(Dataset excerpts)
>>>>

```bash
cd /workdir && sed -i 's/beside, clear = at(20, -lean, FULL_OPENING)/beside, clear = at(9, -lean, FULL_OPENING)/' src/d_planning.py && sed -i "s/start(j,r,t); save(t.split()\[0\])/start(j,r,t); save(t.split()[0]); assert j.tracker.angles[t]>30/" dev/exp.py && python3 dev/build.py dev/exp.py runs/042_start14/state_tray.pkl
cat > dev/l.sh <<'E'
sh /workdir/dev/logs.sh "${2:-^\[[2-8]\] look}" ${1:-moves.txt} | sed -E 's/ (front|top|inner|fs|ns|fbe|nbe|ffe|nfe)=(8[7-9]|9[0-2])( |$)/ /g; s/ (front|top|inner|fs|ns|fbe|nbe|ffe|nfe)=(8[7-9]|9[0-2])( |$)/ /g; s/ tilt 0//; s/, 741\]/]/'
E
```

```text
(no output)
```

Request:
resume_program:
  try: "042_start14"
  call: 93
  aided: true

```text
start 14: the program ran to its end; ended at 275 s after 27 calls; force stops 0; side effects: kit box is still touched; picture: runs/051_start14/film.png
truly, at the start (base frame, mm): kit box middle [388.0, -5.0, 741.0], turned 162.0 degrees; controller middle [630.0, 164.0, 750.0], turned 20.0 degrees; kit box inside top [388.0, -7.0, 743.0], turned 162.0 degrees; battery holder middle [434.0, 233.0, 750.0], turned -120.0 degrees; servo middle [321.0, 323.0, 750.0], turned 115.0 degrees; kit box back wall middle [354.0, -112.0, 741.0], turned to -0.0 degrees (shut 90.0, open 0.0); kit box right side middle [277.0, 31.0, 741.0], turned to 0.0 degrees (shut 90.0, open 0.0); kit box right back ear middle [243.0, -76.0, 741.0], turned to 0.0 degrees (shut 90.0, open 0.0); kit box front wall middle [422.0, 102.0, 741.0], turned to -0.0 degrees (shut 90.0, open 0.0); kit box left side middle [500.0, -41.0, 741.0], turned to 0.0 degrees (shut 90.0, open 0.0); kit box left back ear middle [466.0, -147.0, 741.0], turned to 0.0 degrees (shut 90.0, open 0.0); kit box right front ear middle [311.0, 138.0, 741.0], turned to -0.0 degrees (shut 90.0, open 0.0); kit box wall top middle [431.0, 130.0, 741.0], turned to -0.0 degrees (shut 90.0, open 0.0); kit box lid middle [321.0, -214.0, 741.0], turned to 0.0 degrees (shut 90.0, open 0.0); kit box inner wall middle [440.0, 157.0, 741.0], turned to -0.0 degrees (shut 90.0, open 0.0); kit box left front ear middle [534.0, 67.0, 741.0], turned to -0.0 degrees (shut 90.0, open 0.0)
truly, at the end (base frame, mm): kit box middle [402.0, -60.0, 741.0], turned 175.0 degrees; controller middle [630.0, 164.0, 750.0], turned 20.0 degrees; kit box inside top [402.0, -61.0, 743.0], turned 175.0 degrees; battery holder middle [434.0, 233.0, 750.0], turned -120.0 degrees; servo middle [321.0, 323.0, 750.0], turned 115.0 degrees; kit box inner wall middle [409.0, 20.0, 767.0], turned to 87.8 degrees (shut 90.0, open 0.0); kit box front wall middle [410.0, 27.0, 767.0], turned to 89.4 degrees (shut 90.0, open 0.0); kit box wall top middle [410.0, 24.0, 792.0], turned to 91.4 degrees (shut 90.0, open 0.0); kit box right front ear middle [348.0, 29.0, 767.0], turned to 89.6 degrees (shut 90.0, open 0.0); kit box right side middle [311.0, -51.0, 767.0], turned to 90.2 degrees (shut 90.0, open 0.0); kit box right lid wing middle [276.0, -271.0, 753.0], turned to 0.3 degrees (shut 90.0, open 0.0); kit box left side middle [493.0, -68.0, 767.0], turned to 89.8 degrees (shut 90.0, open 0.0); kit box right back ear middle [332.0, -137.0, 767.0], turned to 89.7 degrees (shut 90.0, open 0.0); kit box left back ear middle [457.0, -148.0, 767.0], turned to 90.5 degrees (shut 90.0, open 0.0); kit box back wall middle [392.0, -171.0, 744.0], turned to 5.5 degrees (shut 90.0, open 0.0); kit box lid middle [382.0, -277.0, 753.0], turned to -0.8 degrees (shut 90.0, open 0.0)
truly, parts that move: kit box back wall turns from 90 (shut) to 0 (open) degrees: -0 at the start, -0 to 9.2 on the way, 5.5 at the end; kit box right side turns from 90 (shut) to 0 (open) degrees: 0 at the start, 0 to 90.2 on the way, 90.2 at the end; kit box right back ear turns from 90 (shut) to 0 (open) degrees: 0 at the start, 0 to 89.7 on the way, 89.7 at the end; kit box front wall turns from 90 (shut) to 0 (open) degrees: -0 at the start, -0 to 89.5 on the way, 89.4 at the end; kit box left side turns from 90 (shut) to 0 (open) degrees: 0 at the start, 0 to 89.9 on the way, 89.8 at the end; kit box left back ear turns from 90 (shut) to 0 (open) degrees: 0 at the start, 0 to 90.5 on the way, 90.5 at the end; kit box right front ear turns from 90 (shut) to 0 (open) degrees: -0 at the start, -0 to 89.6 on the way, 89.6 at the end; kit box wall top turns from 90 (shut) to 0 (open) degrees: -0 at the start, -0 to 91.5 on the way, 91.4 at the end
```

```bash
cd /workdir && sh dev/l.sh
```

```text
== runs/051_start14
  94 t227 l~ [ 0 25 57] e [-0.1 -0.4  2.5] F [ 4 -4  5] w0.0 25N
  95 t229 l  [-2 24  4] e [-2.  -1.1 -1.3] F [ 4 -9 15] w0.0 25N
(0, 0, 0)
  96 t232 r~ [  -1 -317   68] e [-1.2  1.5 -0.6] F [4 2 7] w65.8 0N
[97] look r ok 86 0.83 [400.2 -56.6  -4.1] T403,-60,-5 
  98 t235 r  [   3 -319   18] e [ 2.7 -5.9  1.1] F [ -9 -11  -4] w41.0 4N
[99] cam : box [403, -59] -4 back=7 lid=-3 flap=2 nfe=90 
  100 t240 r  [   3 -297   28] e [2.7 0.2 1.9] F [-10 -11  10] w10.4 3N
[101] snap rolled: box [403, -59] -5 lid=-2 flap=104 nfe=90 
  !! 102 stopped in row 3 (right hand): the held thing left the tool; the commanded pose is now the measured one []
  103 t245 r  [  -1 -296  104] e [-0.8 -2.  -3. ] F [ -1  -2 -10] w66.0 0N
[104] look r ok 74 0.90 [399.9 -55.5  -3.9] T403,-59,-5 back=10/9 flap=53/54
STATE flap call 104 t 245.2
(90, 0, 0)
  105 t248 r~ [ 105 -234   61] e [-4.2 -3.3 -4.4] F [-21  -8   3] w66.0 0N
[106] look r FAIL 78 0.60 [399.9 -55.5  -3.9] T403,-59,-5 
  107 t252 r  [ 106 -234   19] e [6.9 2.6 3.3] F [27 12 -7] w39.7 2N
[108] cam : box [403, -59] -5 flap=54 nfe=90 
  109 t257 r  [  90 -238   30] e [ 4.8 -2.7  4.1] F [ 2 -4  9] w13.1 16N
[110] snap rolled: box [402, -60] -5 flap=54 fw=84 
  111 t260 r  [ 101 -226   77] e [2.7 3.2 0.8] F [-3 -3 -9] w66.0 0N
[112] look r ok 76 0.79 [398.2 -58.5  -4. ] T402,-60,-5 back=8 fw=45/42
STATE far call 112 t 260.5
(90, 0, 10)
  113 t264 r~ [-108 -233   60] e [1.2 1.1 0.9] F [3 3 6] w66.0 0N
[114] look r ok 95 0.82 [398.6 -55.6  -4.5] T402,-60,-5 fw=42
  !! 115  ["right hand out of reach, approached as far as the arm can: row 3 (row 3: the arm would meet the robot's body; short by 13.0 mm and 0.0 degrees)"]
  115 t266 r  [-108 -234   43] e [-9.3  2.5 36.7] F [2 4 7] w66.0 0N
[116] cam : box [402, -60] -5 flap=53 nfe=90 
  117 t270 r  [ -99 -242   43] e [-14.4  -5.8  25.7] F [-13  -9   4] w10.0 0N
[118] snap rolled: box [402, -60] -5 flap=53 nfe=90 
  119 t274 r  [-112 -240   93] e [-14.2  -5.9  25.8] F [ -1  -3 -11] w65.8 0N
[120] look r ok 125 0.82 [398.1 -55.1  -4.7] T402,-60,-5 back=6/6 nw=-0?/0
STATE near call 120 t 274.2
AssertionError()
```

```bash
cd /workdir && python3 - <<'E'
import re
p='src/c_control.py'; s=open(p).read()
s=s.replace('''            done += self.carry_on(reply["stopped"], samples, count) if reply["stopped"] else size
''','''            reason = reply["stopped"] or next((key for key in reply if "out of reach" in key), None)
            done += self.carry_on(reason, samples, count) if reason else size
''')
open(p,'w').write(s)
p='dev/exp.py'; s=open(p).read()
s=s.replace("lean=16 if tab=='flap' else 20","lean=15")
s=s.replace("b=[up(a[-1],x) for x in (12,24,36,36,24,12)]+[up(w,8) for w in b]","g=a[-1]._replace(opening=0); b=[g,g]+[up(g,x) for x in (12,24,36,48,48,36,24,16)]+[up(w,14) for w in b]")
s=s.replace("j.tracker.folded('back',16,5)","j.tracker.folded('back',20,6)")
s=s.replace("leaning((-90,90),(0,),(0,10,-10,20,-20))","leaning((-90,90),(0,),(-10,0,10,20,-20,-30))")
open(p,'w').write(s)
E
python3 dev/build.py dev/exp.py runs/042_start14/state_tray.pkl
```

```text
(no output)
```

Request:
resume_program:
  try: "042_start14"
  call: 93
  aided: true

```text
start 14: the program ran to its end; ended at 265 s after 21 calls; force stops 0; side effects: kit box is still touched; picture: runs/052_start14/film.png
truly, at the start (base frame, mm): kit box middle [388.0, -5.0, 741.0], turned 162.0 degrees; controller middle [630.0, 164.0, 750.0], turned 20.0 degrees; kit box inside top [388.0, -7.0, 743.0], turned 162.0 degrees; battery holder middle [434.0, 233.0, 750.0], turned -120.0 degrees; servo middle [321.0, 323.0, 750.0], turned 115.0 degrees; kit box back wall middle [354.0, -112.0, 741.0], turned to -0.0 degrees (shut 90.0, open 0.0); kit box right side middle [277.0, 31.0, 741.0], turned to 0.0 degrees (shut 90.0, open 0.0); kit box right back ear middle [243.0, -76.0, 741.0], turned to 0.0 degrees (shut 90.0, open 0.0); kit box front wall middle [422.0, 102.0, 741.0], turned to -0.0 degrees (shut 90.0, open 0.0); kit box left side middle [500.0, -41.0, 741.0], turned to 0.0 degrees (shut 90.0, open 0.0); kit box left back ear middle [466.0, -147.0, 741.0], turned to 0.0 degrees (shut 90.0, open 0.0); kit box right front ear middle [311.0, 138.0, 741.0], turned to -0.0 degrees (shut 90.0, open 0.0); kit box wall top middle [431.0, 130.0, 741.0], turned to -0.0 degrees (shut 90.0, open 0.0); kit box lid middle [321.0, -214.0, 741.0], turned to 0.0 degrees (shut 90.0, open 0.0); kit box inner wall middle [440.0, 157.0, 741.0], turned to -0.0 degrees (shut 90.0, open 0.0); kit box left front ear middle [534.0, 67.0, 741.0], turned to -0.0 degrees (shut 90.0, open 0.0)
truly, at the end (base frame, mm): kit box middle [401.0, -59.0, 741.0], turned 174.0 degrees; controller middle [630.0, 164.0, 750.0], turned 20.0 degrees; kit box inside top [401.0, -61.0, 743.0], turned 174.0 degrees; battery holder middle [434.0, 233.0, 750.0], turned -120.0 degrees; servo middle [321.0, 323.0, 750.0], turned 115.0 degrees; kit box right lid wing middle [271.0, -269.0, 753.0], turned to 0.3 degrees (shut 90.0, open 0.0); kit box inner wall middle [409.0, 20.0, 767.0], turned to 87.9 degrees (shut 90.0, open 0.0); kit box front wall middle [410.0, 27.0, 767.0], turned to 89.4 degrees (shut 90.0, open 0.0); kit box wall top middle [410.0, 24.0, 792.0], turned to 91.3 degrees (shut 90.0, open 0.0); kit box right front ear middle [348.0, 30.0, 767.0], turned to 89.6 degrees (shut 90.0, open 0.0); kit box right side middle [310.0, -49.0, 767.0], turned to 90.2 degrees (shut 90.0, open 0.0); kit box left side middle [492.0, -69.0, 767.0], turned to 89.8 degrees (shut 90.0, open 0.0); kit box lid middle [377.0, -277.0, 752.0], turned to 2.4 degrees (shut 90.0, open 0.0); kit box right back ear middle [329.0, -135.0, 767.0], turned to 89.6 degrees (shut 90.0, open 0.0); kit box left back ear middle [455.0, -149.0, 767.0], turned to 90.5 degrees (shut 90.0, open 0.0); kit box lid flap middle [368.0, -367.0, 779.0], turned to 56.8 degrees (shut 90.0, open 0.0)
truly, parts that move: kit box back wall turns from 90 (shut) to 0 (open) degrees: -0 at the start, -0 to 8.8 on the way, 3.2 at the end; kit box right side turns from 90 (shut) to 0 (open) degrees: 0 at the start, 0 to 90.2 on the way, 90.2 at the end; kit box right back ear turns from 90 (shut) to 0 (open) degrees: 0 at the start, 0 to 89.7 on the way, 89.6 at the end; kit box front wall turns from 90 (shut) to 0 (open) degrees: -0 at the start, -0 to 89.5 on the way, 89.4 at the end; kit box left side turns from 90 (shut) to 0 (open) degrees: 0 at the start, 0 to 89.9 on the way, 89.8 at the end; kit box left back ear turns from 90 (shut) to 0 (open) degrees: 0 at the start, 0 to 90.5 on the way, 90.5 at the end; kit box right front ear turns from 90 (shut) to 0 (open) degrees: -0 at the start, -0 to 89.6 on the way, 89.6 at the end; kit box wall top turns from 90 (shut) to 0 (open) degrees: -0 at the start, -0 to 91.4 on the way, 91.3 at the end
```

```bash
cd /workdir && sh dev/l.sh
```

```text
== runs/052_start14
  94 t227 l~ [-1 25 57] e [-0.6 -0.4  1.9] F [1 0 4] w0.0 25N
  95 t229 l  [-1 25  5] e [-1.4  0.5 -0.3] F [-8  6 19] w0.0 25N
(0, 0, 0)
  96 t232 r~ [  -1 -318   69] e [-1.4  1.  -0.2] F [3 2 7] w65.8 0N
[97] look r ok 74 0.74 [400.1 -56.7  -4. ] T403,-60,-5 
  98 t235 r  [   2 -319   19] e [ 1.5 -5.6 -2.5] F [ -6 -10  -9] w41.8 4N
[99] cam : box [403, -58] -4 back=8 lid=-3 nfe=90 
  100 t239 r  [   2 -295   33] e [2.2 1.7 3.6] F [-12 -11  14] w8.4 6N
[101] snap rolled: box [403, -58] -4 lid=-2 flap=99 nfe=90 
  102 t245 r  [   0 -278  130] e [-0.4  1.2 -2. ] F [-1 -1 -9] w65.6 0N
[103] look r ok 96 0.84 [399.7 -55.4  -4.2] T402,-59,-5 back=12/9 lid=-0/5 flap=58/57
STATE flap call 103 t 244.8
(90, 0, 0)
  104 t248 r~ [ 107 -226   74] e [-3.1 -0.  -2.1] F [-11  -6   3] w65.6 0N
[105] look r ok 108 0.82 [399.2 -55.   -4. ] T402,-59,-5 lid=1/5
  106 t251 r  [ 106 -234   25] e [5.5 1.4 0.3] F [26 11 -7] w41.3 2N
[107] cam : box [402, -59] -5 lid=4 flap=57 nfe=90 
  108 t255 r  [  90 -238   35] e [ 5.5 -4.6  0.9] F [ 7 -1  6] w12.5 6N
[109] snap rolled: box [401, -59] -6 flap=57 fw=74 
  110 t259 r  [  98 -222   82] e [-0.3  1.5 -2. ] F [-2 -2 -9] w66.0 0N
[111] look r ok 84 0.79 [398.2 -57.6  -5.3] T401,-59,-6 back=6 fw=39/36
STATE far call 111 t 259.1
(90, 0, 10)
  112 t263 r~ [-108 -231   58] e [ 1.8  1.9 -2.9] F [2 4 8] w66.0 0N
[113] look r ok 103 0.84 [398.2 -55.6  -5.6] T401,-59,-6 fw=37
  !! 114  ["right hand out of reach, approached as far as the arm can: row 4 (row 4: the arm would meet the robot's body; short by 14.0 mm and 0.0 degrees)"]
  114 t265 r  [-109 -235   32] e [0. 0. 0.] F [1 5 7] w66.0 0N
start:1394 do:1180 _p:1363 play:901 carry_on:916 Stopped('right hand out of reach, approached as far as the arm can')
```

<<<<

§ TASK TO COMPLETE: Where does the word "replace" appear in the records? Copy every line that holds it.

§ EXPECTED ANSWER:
s=s.replace('''            done += self.carry_on(reply["stopped"], samples, count) if reply["stopped"] else size
s=s.replace("lean=16 if tab=='flap' else 20","lean=15")
s=s.replace("b=[up(a[-1],x) for x in (12,24,36,36,24,12)]+[up(w,8) for w in b]","g=a[-1]._replace(opening=0); b=[g,g]+[up(g,x) for x in (12,24,36,48,48,36,24,16)]+[up(w,14) for w in b]")
s=s.replace("j.tracker.folded('back',16,5)","j.tracker.folded('back',20,6)")
s=s.replace("leaning((-90,90),(0,),(0,10,-10,20,-20))","leaning((-90,90),(0,),(-10,0,10,20,-20,-30))")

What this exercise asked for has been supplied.